If Republicans want to try again to repeal the Affordable Care Act with just a simple majority, they only have until the end of September to do it.
That's according to Sen. Bernie Sanders, the ranking member on the Senate's budget committee. According to Sanders, the Senate parliamentarian declared Friday that the Senate's 2017 budget resolution, which gave reconciliation instructions to repeal Obamacare, will expire at the end of the month.
That means that Republican senators will either have to pass a new budget to repeal health care with a simple majority or they will have to have 60 votes—a filibuster-proof majority—to make changes to Obamacare.
That doesn't mean the maniacs are giving up, though how they can manage to pull that off along with Harvey relief and funding the government and raising the debt ceiling and everything else they are tasked with doing in the 13 actual work days they've scheduled this month, is a mystery.
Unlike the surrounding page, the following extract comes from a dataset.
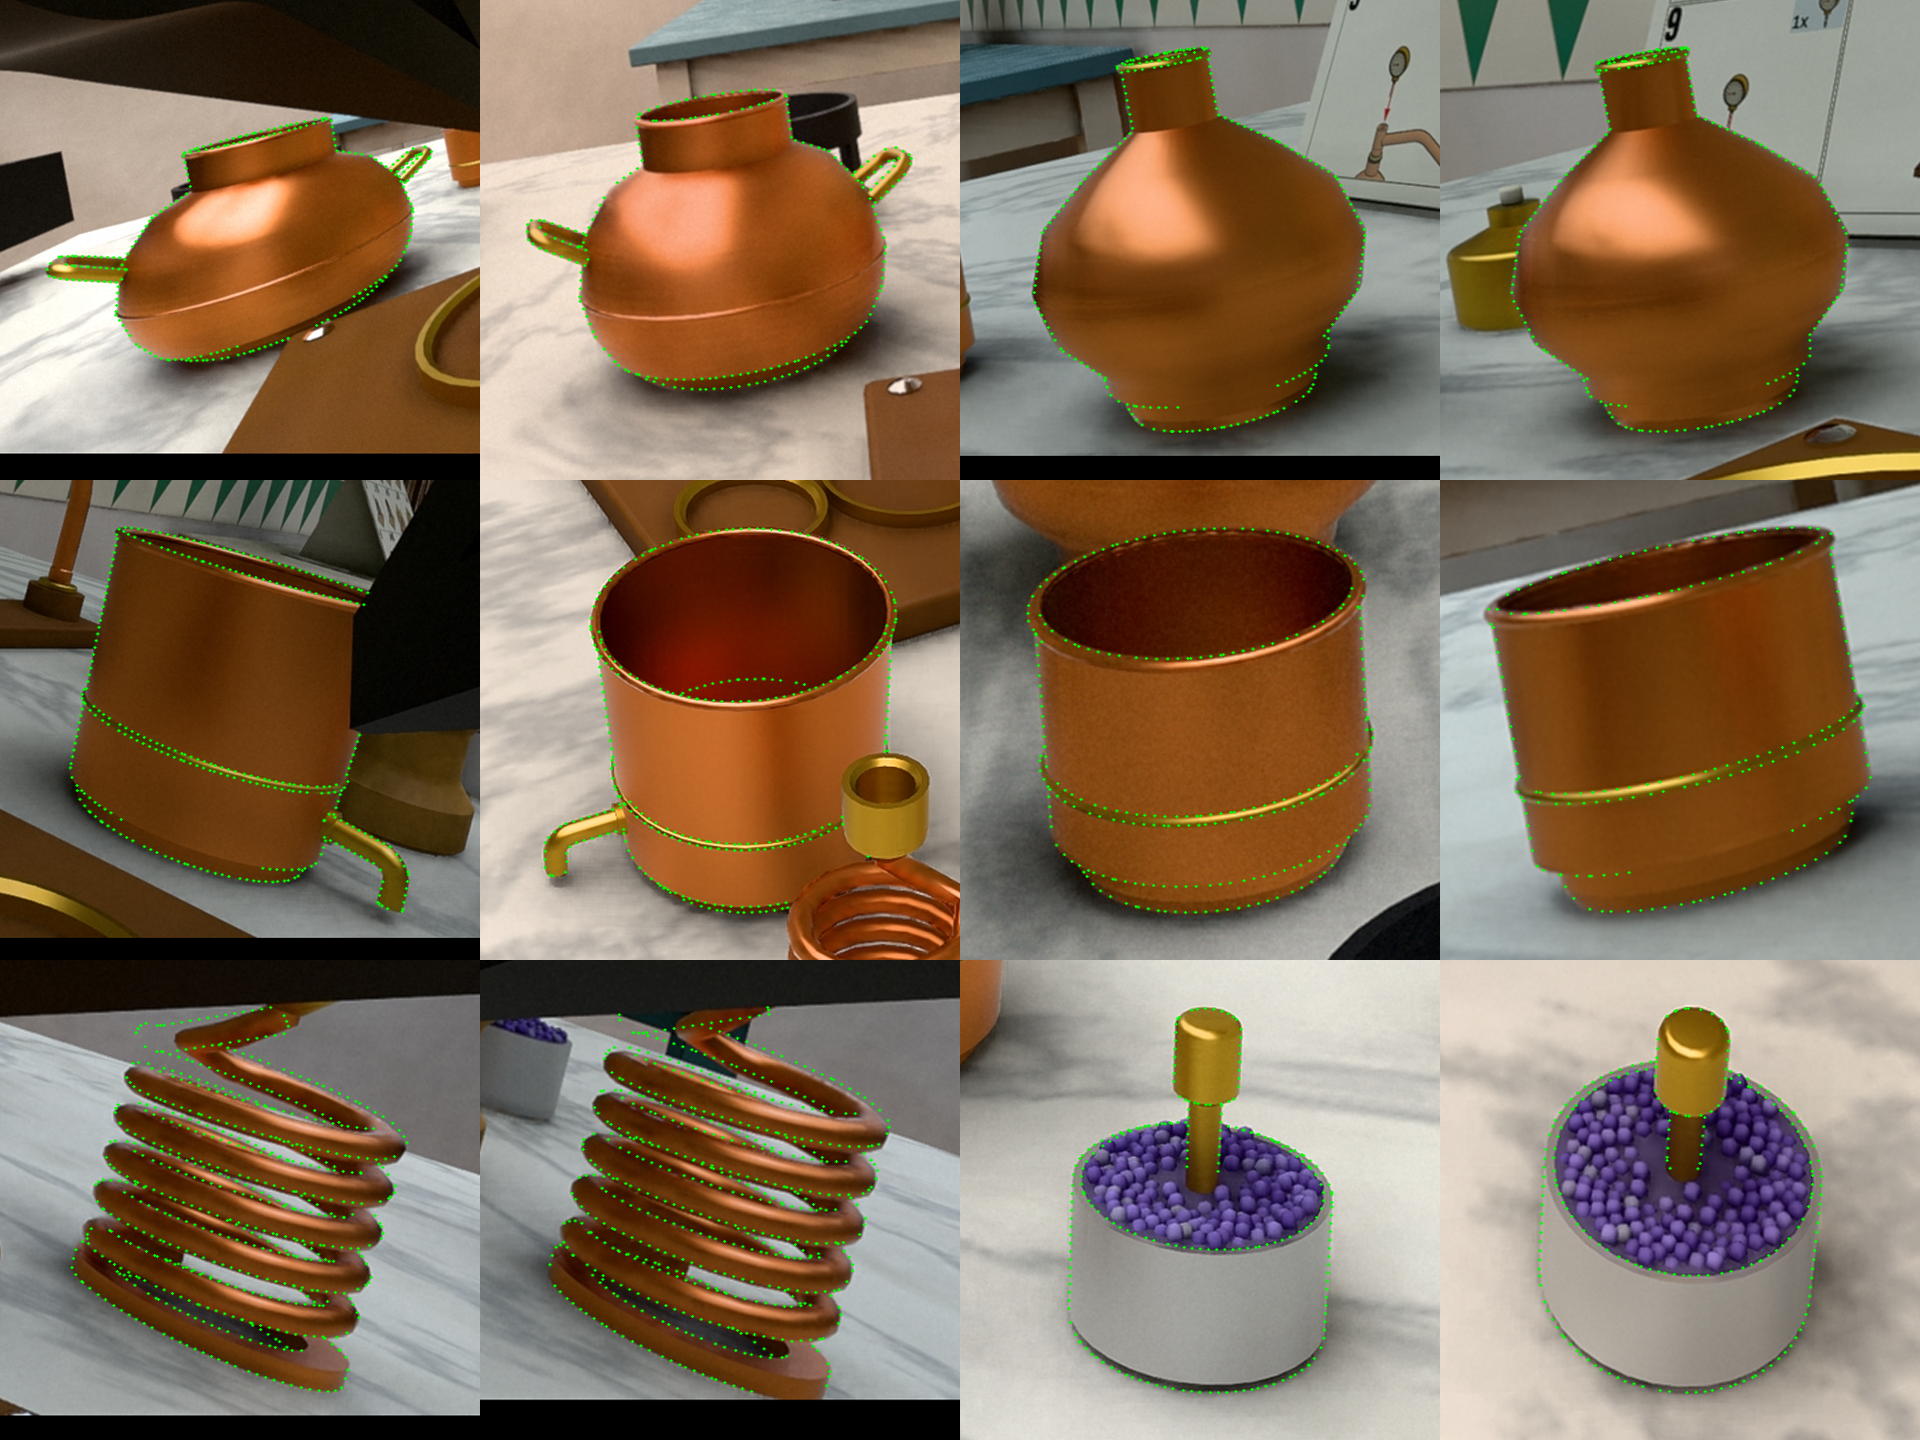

Nonetheless, maniac spokesperson Alyssa Farrah tweets the Freedom Caucus plan. "Idea is: 2015 repeal already passed House & Senate. Just needs R votes to begin process, then have 2 yr window for bipartisan replace." Uh, huh. When it is pointed out to her that they tried that already in the Senate and it failed, she persists. "When there's a will & looming deadline, there tends to be a way. (2 yr delay on repeal may sway mods)."
It won't. That ship sailed in the Senate when leadership decided that they were returning to regular order and would have actual hearings, where they get testimony from experts and everyone, on stabilizing the markets under the existing law. But the fact that the House maniacs are still agitating on this means that when the window slams shut at the end of September, the enmity they have toward the Republican Senate is only going to get stronger.